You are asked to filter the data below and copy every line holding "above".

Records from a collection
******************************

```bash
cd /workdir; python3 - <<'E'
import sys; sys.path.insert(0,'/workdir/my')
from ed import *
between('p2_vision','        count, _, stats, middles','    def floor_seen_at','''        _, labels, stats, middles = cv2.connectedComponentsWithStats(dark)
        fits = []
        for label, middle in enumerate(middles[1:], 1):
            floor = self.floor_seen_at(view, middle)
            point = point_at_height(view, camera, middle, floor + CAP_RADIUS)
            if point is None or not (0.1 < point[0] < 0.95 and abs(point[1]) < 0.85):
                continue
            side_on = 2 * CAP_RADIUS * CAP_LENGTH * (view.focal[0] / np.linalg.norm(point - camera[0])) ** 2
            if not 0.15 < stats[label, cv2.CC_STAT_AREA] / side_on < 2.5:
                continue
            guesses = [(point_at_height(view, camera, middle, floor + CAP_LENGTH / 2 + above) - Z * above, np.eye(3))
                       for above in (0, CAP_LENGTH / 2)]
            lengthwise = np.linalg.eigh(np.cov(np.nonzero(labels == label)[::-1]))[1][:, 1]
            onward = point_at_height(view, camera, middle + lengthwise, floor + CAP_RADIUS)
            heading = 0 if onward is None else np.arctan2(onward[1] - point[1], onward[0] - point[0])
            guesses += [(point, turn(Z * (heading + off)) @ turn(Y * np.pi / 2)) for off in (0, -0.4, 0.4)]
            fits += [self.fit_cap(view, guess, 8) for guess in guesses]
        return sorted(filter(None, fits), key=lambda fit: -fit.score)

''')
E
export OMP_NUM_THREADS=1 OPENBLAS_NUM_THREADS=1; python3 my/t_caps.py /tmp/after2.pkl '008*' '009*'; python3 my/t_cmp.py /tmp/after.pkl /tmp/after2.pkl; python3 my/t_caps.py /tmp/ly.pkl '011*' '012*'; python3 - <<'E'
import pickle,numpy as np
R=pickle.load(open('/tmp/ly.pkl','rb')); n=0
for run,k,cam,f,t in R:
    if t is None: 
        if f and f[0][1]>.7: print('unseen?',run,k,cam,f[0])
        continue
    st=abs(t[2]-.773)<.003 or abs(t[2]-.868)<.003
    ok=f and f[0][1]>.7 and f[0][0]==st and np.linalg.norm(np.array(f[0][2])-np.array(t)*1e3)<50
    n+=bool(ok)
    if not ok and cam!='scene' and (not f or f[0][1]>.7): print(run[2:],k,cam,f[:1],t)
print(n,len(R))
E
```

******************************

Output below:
            guesses = [(point_at_height(view, camera, middle, floor + CAP_LENGTH / 2 + above) - Z * above, np.eye(3))
                       for above in (0, CAP_LENGTH / 2)]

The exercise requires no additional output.